Wichita State Director of Music Education receives lifetime achievement award

Wichita State University's Director of Music Education Tom Wine has received the Harry Robert Wilson Award from the Kansas Choral Directors Association for a lifetime of achievement in the field of choral music.

The award is given annually to an outstanding member of the KCDA, who must be nominated by someone in the music profession. Wine says when he found out he was selected to win, he was grateful for the recognition from his peers.

Wine began his career in music as a high school choir director at Spartanburg High School in South Carolina.

“Probably the hardest decision I made was leaving there and deciding I wanted to go back to school because I wanted to teach teachers,” says Wine.

He received his doctorate from Florida State University, and followed Harold Pope, the university’s graduate sean of music, to Wichita State, where he started teaching aural skills and music education classes. When the director of choirs retired in 2000, Wine was appointed the interim director, and took over the position in full a year later.

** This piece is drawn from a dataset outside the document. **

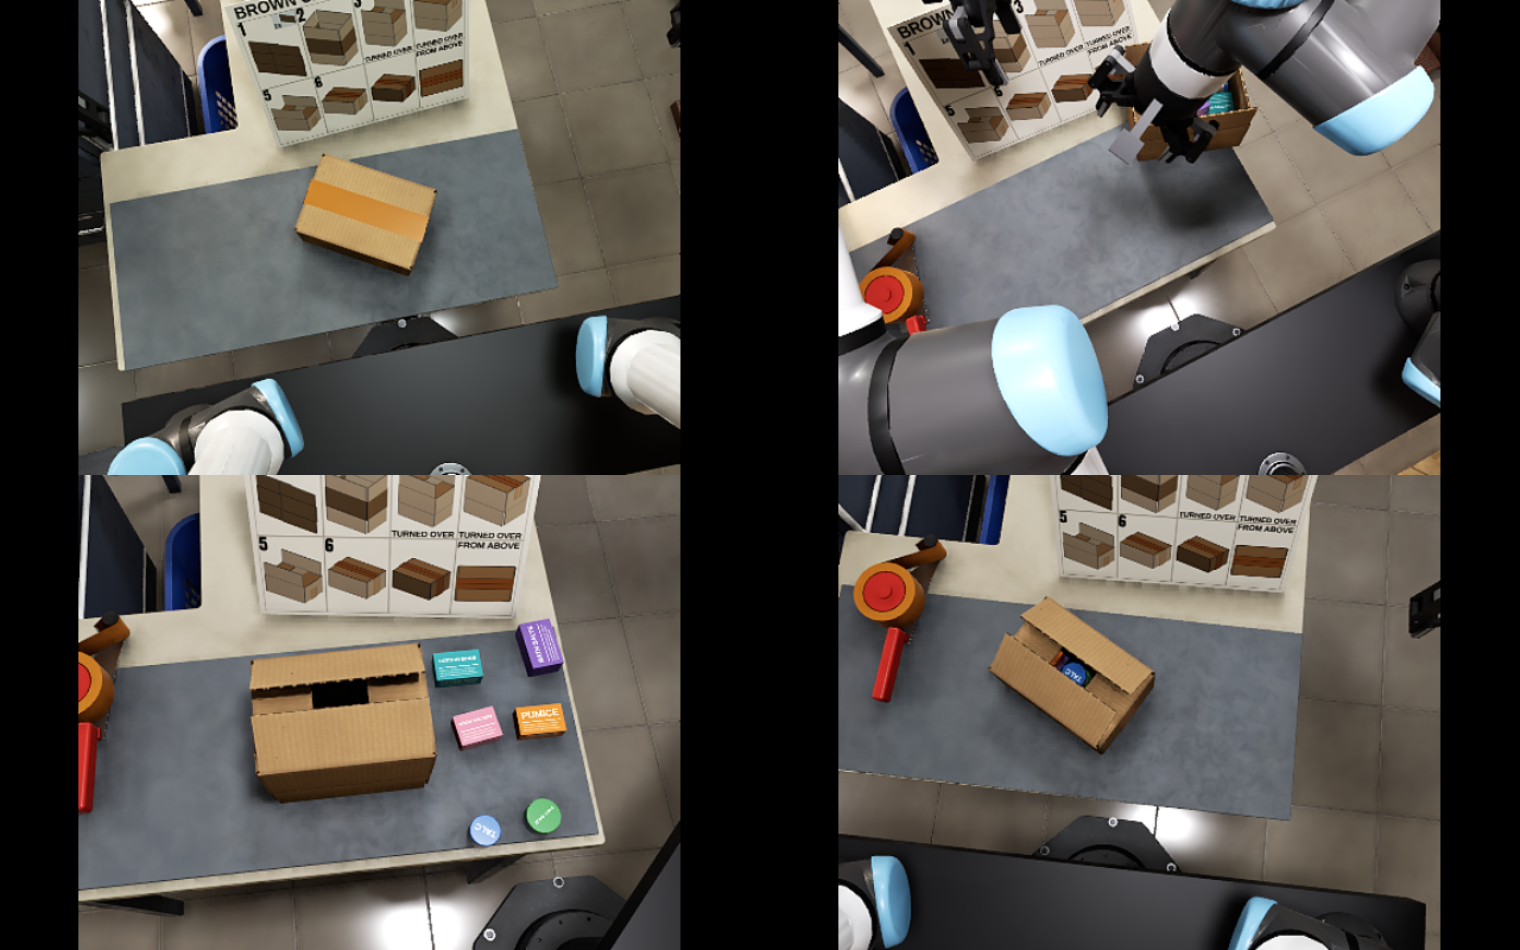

His philosophy in the classroom is to give students ownership of the music as quickly as he can, something he practices when going through the rehearsal process with students.

“The more experienced the students are, the more I can let them discover the process,” says Wine. “Rather than tell them, ‘get louder’ or ‘get softer,’ I let them discover how to make the music more meaningful to the audience. I let them discover why music is an art.”

One of the projects Wine contributed to the KCDA, where he’s served in many leadership positions, was to initiate “Sing Up,” a program that pays most of the entrance fees for college students to join the KCDA. His goal was to get them involved in the program and attending the conventions earlier in their career.

In more than 35 years of teaching music in churches and schools, Wine says his favorite part is the ‘aha’ moments. In church music especially, it’s seeing the understanding of the choir when they connect to the words and discover the reason the music makes the message more important.

Though he’s receiving a lifetime achievement award, Wine isn’t slowing down. He plans to explore more methods of teaching, as well as work more in music composition.

“I still have teaching to do,” says Wine. “I’m not finished with my career and there are still goals to accomplish and things I want to do.”